Wu Wing, the elder statesman of the children of the Wu family held himself to be and pretended as an officer. Though having joined the officer corp well after the Revolution he pretended himself to be a hero of the long liberatory war. In the end, he served only the shortest time possible as an engineer before resigning to earn his position on the board of the family estate. But as an engineer he was hardly much. His face was wide, round, dominated by a strong upper lip he hid under the overgrowth of his mustache he kept waxed in what he believed to be a premier English beard wax, but was really a Mexican petroleum jelly with some odd oils and sandalwood for fragrance. His read suit was sold as a Swiss product, but with a price tag of eight and a half thousand yuan was merely a Chinese suit made under a defunct Swiss brand, L'fard; it's long pinstripes promised the world in making a man seem taller and it was matched with a blue Italian dress shirt actually made in Indonesia. His pants, two sizes too big came from a men's store on Haining Road and were supposed to be all the fashion presently in London, though he had not left to ever see and never himself left Jiangsu except for his military service, they were black and made of a coarse thread; against the price of four-thousand yuan they were marketed at a price of one-thousand in similar Hong Kong retailers. His clothes hid a wide awkward frame, as much as he tried to hide it. But his black and white wingtips advertised as real leather but were of new artificial leather from plastic, made in Canada and not the France as advertised; these shoes could not hide the size of his feet.

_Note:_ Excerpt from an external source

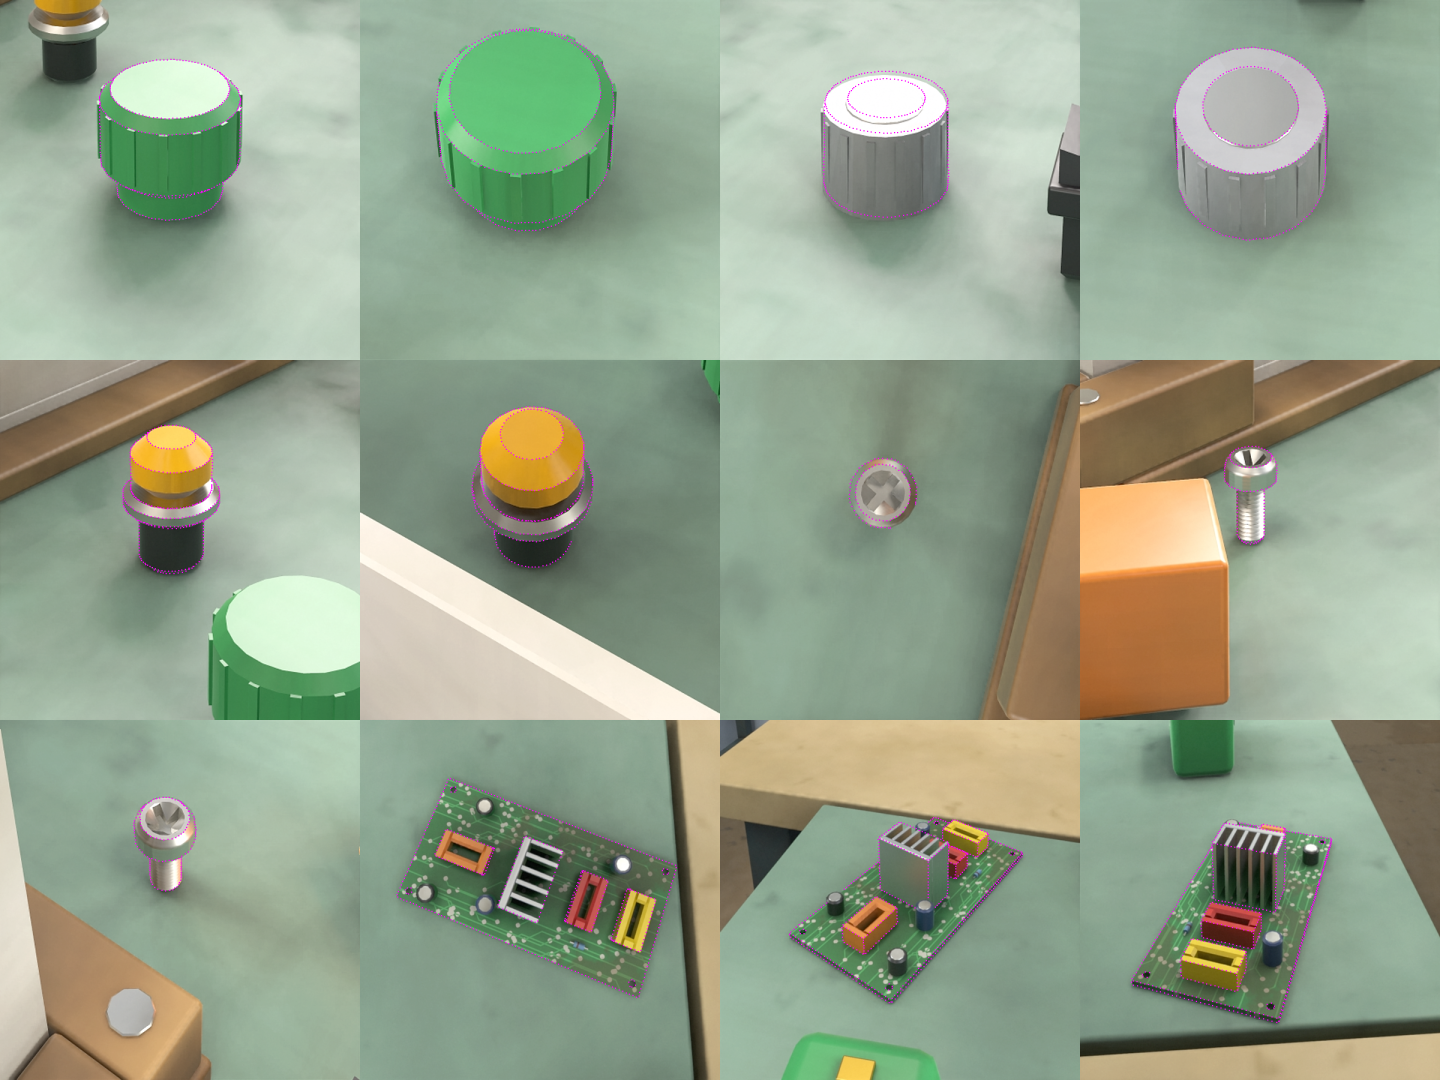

“Yes, he was handsome. I love his cheekbones.” Rou swooned, “Suppose we got into a party he's at, or we got him into one of ours? I would like to meet with him. He looks like a delicious man.”
Wing, smiling: “I suppose that could be worked out.”
“Yes! And could we get Sima Hua as well? She is great.”
“I would not mind to meet Mrs. Sima. What about you, Tang?” said Wing.
Tang, seated opposite of them thought. At the age of twenty-one he was freshly graduated from his officer's training and like the rest of his family would pursue a career in the army. He was boyish, lanky, broad shouldered but promising to fill out yet like the rest of his family. His head was long and appeared to be ready to stretch back on its own and to pull away his brow. A class mate had said once of him under his breath that he looked, “monkey like” and went as far as to speculate he was a more degenerative Sun Wu Kong, if he let his hair and beard grow out. But he could not manage the beard or mustache, and besides the mustache no one in the academy or in the service would let him. Although he had seen soldiers who were deployed to the Russian border who grew their beards out and they all resembled wild men in the end. He feared them, but envied them just as much. His pudgy nose did a great deal to hold his glasses, and even appeared as though they might push them right off of his face. They were army prescription, large and awkward. Thirty yuan, mass produced in a factory in Guangzhou.
He still wore his academy uniform, even though he was on reprieve. Every where he went he wanted to be seen as a respectable officer the way his older brother wanted to have fought the Japanese. He took particular strong attention to the quality and the condition, going as far as to not eat and drink through the movie they had just seen. It was a wild film, and he craved something to eat; it had been several hours. “I suppose so.” he said weakly, lying. He barely knew who she was. He had not been to the movie theater much.
Film was one of the young Tang's least favorite subjects. For all the bombast and the visual style of the movie theater it never gripped him and he felt there was something off about the experience. Something decadent and feminine around it. Like poetry and comic books, it offended a deep part of his spirit, so much so he could not reach that far in and locate it. So whenever it came to it, he could not express why he hated cinema. He often found he could not express his distaste in a long of things. Perhaps he did not read enough novels. The most he had ever read were the cadet papers at the academy.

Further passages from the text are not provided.